The novel also lacked a proper ending, a curse in YA fiction, leaving everything open for a book two I certainly will not be reading. It has snappy enough dialogue, but it really is tame stuff aimed at kids aged around 12-13, any older would probably find it unchallenging. Ultimately, for a horror novel it lacked any real scares or fright and although the connections with Noah’s Arc and that period was interesting enough it failed to ignite. In an apocalypse you fight for your life, these kids sleepwalked through it. If the HWA believe a novel as bland as this worthy of winning a Stoker, then the YA section really should be put out to grass and discontinued.
Gillian French: The Door to January
I seriously struggled to get into and ultimately finish Gillian French’s paranormal thriller “The Door to January” and although two genres were blended together well enough I found myself drifting off whenever central character Natalie had one of her uninvolving dreams. Natalie and her cousin have returned to their old town after a few years away as she feels the nightmares she is plagued by are connected to a violent incident which led her to leaving the town in the first place.
Along the way she stumbles upon another mystery involving an abandoned house which becomes central to the plot.

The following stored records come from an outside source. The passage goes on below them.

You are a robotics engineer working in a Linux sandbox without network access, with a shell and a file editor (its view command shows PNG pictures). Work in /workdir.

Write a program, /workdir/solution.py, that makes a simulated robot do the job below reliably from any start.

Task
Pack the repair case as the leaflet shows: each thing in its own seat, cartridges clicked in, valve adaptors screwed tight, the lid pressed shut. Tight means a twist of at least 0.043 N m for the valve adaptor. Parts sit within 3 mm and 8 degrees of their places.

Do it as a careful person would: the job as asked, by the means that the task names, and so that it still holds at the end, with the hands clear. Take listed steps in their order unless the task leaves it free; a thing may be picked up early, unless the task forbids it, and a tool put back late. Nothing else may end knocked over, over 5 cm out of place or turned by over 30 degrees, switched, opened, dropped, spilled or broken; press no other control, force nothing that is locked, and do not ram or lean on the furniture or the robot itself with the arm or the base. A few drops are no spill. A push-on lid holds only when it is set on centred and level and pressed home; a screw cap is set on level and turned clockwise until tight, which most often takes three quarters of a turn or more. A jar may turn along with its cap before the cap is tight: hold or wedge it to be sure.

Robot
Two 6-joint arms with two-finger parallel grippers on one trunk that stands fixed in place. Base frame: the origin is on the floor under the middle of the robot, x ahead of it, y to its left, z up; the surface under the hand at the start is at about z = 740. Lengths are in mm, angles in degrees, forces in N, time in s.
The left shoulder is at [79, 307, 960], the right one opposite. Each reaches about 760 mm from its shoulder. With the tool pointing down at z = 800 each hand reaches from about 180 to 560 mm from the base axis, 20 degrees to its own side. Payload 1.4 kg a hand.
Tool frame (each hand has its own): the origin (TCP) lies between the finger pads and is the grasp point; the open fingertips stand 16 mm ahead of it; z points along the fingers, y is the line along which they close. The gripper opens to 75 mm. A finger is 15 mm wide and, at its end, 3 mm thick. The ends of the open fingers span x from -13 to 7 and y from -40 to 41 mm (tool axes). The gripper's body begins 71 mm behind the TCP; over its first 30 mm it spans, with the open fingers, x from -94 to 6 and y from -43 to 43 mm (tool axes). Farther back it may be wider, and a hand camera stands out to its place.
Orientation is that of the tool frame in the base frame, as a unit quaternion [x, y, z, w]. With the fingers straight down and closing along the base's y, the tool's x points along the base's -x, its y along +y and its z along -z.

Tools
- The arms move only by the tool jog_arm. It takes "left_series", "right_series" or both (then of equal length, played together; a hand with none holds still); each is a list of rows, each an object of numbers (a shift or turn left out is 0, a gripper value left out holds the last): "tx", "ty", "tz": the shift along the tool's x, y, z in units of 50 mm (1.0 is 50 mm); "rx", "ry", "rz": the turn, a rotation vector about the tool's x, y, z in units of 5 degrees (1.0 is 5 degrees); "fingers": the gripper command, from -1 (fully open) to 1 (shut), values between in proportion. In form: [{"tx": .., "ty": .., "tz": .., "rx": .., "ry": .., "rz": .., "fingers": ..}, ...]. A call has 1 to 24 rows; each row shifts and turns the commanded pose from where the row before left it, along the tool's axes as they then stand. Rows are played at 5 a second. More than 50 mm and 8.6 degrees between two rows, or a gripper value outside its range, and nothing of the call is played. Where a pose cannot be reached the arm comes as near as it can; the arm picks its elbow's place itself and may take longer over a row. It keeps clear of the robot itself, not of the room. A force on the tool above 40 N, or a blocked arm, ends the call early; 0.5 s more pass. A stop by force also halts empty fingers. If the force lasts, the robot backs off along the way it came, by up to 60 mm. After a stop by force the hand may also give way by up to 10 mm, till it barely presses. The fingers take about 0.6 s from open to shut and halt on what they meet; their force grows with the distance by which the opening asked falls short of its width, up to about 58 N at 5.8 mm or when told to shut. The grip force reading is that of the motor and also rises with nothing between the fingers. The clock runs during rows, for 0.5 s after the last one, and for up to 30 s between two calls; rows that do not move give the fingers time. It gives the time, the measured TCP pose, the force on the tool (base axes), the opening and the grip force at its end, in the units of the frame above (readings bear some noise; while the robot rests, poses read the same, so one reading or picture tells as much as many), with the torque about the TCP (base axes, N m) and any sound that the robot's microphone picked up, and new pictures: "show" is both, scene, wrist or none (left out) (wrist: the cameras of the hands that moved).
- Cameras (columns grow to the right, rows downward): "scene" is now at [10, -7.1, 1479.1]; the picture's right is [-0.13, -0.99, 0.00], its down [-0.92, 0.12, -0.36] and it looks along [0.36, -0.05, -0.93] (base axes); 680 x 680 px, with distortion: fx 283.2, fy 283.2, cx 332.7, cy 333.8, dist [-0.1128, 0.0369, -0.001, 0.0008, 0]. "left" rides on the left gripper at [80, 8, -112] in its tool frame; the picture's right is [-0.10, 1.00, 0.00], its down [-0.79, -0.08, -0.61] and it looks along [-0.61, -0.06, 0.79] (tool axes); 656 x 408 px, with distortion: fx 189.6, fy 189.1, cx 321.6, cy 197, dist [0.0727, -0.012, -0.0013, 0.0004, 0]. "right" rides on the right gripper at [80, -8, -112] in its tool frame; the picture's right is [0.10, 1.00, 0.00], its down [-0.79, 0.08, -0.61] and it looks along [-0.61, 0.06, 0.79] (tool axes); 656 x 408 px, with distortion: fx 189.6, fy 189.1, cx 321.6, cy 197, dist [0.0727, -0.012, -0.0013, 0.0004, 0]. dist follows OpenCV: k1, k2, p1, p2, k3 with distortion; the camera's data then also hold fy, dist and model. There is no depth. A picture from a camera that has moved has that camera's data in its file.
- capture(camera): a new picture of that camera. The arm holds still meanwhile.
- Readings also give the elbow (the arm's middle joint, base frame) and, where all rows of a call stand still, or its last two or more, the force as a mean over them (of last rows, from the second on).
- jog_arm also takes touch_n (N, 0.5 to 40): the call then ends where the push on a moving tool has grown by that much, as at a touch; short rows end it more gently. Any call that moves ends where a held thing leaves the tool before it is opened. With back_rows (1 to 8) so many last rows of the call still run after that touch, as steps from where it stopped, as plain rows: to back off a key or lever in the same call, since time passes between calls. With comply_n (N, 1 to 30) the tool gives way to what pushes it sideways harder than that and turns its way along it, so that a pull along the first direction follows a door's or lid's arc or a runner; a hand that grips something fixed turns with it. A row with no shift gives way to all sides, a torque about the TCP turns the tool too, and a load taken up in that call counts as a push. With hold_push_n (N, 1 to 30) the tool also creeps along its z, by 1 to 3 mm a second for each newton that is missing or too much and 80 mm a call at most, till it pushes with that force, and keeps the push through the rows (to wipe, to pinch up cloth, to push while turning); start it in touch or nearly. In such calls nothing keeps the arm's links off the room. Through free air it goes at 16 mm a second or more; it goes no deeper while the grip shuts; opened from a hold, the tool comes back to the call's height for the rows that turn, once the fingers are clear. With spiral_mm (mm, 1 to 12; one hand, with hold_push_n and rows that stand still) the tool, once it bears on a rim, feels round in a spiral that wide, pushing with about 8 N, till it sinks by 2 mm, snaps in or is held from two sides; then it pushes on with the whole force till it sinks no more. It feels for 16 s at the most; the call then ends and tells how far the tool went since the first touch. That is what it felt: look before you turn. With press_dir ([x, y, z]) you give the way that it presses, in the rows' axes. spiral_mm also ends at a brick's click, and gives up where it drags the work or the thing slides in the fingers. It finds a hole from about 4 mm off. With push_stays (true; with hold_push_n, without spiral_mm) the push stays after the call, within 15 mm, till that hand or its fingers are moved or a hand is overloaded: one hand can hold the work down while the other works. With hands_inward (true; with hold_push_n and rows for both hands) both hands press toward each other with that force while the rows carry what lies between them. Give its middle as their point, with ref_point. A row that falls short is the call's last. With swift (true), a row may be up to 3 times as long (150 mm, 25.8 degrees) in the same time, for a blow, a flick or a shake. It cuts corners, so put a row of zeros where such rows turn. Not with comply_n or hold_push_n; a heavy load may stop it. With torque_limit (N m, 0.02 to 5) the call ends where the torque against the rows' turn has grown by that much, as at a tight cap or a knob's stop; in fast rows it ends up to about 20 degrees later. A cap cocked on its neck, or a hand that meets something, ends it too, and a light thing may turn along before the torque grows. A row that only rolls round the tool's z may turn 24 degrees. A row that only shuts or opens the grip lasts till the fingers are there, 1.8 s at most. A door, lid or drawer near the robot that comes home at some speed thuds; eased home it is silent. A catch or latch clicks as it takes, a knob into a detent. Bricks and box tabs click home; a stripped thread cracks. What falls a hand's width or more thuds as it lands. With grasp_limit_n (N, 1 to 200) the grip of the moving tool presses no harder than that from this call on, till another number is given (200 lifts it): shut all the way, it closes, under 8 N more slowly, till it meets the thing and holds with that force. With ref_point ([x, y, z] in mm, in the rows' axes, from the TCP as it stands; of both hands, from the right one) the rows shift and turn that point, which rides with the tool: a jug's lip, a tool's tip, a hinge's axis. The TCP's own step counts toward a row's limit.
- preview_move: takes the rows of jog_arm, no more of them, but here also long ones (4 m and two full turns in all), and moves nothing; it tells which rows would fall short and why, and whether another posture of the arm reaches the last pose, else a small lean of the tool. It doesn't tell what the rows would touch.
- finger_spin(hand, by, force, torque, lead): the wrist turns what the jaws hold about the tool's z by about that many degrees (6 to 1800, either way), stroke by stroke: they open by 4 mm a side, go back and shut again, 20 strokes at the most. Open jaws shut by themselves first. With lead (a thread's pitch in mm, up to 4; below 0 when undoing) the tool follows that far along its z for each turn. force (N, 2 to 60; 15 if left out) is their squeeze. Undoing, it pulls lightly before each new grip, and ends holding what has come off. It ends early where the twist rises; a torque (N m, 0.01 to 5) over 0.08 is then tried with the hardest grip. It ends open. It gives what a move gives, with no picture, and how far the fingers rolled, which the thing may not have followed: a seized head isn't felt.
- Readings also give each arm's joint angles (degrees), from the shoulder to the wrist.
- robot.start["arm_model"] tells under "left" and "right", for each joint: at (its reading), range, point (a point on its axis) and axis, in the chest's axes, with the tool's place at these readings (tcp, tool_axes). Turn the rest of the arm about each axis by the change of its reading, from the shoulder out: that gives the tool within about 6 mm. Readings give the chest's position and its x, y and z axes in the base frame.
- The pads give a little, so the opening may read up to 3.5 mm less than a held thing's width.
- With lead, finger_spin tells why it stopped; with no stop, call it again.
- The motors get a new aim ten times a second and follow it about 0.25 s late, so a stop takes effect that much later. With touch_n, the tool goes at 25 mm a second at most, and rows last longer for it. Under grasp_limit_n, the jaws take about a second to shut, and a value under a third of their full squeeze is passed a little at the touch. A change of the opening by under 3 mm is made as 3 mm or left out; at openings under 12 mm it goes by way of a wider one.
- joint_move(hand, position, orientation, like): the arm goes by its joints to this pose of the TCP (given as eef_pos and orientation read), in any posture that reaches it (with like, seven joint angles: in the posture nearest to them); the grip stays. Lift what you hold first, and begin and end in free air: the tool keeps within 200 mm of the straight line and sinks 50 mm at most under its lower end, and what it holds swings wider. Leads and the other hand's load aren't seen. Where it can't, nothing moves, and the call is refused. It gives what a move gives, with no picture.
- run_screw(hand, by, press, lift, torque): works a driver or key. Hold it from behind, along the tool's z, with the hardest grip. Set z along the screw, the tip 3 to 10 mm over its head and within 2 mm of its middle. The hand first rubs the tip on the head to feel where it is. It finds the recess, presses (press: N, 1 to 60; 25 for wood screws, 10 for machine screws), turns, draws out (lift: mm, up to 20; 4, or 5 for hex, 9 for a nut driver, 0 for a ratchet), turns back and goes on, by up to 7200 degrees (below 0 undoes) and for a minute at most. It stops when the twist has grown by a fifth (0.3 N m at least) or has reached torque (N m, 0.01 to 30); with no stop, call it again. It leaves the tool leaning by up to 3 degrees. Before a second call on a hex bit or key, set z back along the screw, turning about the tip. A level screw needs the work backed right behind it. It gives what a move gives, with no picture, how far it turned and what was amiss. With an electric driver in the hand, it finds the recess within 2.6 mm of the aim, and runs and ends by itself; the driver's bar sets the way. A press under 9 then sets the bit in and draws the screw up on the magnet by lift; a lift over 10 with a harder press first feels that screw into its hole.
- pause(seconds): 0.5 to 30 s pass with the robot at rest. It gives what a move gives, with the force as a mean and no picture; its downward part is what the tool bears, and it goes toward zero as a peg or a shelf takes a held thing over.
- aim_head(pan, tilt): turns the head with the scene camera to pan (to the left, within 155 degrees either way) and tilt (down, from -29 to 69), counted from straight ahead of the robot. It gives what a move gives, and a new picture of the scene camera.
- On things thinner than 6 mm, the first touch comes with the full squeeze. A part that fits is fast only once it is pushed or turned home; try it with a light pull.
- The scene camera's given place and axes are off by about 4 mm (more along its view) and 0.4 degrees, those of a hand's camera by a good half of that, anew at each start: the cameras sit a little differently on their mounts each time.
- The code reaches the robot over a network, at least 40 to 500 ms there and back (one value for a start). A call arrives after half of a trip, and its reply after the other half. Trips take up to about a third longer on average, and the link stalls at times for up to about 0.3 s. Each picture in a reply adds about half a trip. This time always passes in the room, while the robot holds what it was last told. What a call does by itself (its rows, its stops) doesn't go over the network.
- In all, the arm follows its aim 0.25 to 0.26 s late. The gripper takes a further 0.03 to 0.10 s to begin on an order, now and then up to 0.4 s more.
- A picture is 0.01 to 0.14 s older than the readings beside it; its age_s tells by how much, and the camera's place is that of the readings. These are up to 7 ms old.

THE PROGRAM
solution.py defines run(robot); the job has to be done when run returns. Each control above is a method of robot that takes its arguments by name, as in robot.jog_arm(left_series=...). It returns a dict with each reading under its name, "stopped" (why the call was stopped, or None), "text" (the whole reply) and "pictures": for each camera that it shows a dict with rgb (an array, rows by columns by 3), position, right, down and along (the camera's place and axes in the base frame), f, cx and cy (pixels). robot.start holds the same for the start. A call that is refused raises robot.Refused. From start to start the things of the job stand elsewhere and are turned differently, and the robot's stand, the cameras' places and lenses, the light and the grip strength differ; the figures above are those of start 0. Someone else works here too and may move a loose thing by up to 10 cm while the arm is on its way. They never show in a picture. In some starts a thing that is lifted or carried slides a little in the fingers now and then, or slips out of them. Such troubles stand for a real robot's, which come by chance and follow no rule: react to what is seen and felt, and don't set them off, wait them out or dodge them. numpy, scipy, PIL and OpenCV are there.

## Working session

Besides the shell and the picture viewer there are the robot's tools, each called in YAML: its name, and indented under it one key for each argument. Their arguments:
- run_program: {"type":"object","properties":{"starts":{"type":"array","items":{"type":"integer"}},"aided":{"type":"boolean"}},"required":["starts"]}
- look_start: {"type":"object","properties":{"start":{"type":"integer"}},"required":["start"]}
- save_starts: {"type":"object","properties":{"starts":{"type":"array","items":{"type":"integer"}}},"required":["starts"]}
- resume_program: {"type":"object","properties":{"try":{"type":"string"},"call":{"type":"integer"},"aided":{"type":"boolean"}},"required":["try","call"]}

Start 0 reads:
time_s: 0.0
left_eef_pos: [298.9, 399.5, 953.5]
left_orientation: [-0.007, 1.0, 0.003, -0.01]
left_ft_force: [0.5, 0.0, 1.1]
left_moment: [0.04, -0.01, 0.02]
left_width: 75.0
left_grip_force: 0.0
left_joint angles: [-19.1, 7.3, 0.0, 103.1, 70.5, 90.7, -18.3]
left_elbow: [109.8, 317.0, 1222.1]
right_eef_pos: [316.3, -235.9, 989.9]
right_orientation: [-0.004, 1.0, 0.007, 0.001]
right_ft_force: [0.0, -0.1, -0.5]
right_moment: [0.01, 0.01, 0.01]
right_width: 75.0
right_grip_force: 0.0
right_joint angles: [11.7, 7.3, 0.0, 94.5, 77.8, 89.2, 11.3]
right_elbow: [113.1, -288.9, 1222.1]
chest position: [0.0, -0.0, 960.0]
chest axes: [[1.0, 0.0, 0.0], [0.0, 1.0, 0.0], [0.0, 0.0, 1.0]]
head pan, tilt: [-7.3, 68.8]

Although there was nothing wrong with the writing I found the book pedestrian and the different fonts to signify the varying time sequences, including the murders in the 1940s, particularly irritating. The mysteries come together well enough, and the characters develop, but once again I wondered who exactly this book was aimed at? I just cannot see teenagers engaging with it at all as there was little to tap into and I think it will struggle to find both a niche and an audience. There wasn’t much on offer here except for some paranormal suspense, which again came across as another book aimed at a female audience. And where was the horror? I must have missed it.
I’m not going to bother going into the voting procedures of the HWA, but as one of the few people likely to have read all five books, there is only one winner, Amy Lukavics with her grisly tale of a family in crisis, with cannibalism, dodgy soup, killer teenagers and life after death. Proper horror. Bring it on.
The YA Stoker Award deserves a real bone-cruncher as its winner and the Ginger Nuts of Horror hope Amy picks up the big one. And what of my own school library? “The Ravenous” is already featured on my recommended list, “The Last Harvest” might find an audience, but I would struggle to know who to recommend the other three books to and recommending books is a crucial part of my job.